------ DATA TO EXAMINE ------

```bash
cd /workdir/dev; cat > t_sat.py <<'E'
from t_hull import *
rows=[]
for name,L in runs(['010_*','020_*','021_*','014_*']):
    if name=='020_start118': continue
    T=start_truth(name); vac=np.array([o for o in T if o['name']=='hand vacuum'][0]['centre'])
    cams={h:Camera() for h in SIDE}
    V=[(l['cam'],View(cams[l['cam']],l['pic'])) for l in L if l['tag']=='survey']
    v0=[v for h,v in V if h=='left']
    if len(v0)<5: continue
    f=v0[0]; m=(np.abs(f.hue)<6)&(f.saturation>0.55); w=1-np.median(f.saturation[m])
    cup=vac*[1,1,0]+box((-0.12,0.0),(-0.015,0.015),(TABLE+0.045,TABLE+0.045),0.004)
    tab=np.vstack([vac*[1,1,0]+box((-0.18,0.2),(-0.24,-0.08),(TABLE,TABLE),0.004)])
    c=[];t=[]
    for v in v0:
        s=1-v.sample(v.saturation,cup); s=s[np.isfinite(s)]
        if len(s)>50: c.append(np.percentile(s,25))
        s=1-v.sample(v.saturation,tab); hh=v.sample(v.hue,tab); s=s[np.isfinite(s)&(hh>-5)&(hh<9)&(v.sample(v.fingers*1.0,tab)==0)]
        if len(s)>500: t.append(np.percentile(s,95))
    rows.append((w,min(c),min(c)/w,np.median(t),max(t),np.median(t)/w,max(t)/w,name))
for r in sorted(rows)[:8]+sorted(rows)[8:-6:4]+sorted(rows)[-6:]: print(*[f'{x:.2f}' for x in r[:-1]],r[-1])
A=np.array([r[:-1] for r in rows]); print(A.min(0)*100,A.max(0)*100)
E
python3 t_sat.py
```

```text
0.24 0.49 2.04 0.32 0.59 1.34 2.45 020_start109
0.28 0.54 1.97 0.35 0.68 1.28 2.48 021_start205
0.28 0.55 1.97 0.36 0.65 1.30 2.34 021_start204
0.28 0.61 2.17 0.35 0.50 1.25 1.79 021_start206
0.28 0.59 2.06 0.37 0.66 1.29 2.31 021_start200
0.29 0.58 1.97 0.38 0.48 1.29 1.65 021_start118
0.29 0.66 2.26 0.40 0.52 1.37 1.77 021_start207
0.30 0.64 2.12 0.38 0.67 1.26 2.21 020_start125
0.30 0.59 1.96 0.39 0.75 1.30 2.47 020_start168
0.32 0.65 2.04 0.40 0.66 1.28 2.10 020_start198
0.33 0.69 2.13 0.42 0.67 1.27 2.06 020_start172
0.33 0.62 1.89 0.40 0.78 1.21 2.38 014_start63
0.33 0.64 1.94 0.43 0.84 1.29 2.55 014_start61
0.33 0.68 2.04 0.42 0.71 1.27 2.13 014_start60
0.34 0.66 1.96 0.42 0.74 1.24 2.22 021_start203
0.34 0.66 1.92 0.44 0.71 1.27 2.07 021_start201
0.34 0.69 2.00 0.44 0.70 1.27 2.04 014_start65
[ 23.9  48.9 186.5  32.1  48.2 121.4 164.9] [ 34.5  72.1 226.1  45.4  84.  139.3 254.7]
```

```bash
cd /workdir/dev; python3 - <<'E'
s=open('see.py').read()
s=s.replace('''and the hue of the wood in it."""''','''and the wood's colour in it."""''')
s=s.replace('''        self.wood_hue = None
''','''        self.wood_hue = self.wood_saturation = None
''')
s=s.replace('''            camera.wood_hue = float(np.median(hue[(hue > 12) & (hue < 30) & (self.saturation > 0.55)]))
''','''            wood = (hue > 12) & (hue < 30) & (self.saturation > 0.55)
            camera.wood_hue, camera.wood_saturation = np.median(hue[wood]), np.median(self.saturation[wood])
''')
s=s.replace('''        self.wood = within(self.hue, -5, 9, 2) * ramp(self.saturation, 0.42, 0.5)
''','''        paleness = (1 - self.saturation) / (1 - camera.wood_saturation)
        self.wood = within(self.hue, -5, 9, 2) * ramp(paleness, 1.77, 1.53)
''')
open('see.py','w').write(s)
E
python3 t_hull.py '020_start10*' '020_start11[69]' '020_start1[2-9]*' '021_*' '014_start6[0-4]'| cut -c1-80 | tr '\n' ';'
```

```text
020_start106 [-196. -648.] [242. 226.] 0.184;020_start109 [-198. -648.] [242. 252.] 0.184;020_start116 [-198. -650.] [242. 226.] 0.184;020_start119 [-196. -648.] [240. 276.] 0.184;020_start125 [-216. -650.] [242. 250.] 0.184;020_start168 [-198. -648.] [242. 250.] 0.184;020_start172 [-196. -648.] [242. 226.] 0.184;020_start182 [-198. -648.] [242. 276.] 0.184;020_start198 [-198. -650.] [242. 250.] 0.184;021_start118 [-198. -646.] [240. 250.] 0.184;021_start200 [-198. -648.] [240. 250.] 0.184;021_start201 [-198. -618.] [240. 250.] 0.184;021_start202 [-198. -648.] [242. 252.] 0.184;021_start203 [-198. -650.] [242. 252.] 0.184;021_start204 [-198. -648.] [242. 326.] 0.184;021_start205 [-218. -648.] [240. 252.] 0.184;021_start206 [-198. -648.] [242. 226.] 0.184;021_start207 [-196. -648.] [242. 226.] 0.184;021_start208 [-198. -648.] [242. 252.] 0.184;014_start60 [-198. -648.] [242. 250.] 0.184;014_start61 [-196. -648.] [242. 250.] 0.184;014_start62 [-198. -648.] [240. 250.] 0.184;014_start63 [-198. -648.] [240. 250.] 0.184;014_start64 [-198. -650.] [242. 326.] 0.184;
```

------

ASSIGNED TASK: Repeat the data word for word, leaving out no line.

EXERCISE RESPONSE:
```bash
cd /workdir/dev; cat > t_sat.py <<'E'
from t_hull import *
rows=[]
for name,L in runs(['010_*','020_*','021_*','014_*']):
    if name=='020_start118': continue
    T=start_truth(name); vac=np.array([o for o in T if o['name']=='hand vacuum'][0]['centre'])
    cams={h:Camera() for h in SIDE}
    V=[(l['cam'],View(cams[l['cam']],l['pic'])) for l in L if l['tag']=='survey']
    v0=[v for h,v in V if h=='left']
    if len(v0)<5: continue
    f=v0[0]; m=(np.abs(f.hue)<6)&(f.saturation>0.55); w=1-np.median(f.saturation[m])
    cup=vac*[1,1,0]+box((-0.12,0.0),(-0.015,0.015),(TABLE+0.045,TABLE+0.045),0.004)
    tab=np.vstack([vac*[1,1,0]+box((-0.18,0.2),(-0.24,-0.08),(TABLE,TABLE),0.004)])
    c=[];t=[]
    for v in v0:
        s=1-v.sample(v.saturation,cup); s=s[np.isfinite(s)]
        if len(s)>50: c.append(np.percentile(s,25))
        s=1-v.sample(v.saturation,tab); hh=v.sample(v.hue,tab); s=s[np.isfinite(s)&(hh>-5)&(hh<9)&(v.sample(v.fingers*1.0,tab)==0)]
        if len(s)>500: t.append(np.percentile(s,95))
    rows.append((w,min(c),min(c)/w,np.median(t),max(t),np.median(t)/w,max(t)/w,name))
for r in sorted(rows)[:8]+sorted(rows)[8:-6:4]+sorted(rows)[-6:]: print(*[f'{x:.2f}' for x in r[:-1]],r[-1])
A=np.array([r[:-1] for r in rows]); print(A.min(0)*100,A.max(0)*100)
E
python3 t_sat.py
```

```text
0.24 0.49 2.04 0.32 0.59 1.34 2.45 020_start109
0.28 0.54 1.97 0.35 0.68 1.28 2.48 021_start205
0.28 0.55 1.97 0.36 0.65 1.30 2.34 021_start204
0.28 0.61 2.17 0.35 0.50 1.25 1.79 021_start206
0.28 0.59 2.06 0.37 0.66 1.29 2.31 021_start200
0.29 0.58 1.97 0.38 0.48 1.29 1.65 021_start118
0.29 0.66 2.26 0.40 0.52 1.37 1.77 021_start207
0.30 0.64 2.12 0.38 0.67 1.26 2.21 020_start125
0.30 0.59 1.96 0.39 0.75 1.30 2.47 020_start168
0.32 0.65 2.04 0.40 0.66 1.28 2.10 020_start198
0.33 0.69 2.13 0.42 0.67 1.27 2.06 020_start172
0.33 0.62 1.89 0.40 0.78 1.21 2.38 014_start63
0.33 0.64 1.94 0.43 0.84 1.29 2.55 014_start61
0.33 0.68 2.04 0.42 0.71 1.27 2.13 014_start60
0.34 0.66 1.96 0.42 0.74 1.24 2.22 021_start203
0.34 0.66 1.92 0.44 0.71 1.27 2.07 021_start201
0.34 0.69 2.00 0.44 0.70 1.27 2.04 014_start65
[ 23.9  48.9 186.5  32.1  48.2 121.4 164.9] [ 34.5  72.1 226.1  45.4  84.  139.3 254.7]
```

```bash
cd /workdir/dev; python3 - <<'E'
s=open('see.py').read()
s=s.replace('''and the hue of the wood in it."""''','''and the wood's colour in it."""''')
s=s.replace('''        self.wood_hue = None
''','''        self.wood_hue = self.wood_saturation = None
''')
s=s.replace('''            camera.wood_hue = float(np.median(hue[(hue > 12) & (hue < 30) & (self.saturation > 0.55)]))
''','''            wood = (hue > 12) & (hue < 30) & (self.saturation > 0.55)
            camera.wood_hue, camera.wood_saturation = np.median(hue[wood]), np.median(self.saturation[wood])
''')
s=s.replace('''        self.wood = within(self.hue, -5, 9, 2) * ramp(self.saturation, 0.42, 0.5)
''','''        paleness = (1 - self.saturation) / (1 - camera.wood_saturation)
        self.wood = within(self.hue, -5, 9, 2) * ramp(paleness, 1.77, 1.53)
''')
open('see.py','w').write(s)
E
python3 t_hull.py '020_start10*' '020_start11[69]' '020_start1[2-9]*' '021_*' '014_start6[0-4]'| cut -c1-80 | tr '\n' ';'
```

```text
020_start106 [-196. -648.] [242. 226.] 0.184;020_start109 [-198. -648.] [242. 252.] 0.184;020_start116 [-198. -650.] [242. 226.] 0.184;020_start119 [-196. -648.] [240. 276.] 0.184;020_start125 [-216. -650.] [242. 250.] 0.184;020_start168 [-198. -648.] [242. 250.] 0.184;020_start172 [-196. -648.] [242. 226.] 0.184;020_start182 [-198. -648.] [242. 276.] 0.184;020_start198 [-198. -650.] [242. 250.] 0.184;021_start118 [-198. -646.] [240. 250.] 0.184;021_start200 [-198. -648.] [240. 250.] 0.184;021_start201 [-198. -618.] [240. 250.] 0.184;021_start202 [-198. -648.] [242. 252.] 0.184;021_start203 [-198. -650.] [242. 252.] 0.184;021_start204 [-198. -648.] [242. 326.] 0.184;021_start205 [-218. -648.] [240. 252.] 0.184;021_start206 [-198. -648.] [242. 226.] 0.184;021_start207 [-196. -648.] [242. 226.] 0.184;021_start208 [-198. -648.] [242. 252.] 0.184;014_start60 [-198. -648.] [242. 250.] 0.184;014_start61 [-196. -648.] [242. 250.] 0.184;014_start62 [-198. -648.] [240. 250.] 0.184;014_start63 [-198. -648.] [240. 250.] 0.184;014_start64 [-198. -650.] [242. 326.] 0.184;
```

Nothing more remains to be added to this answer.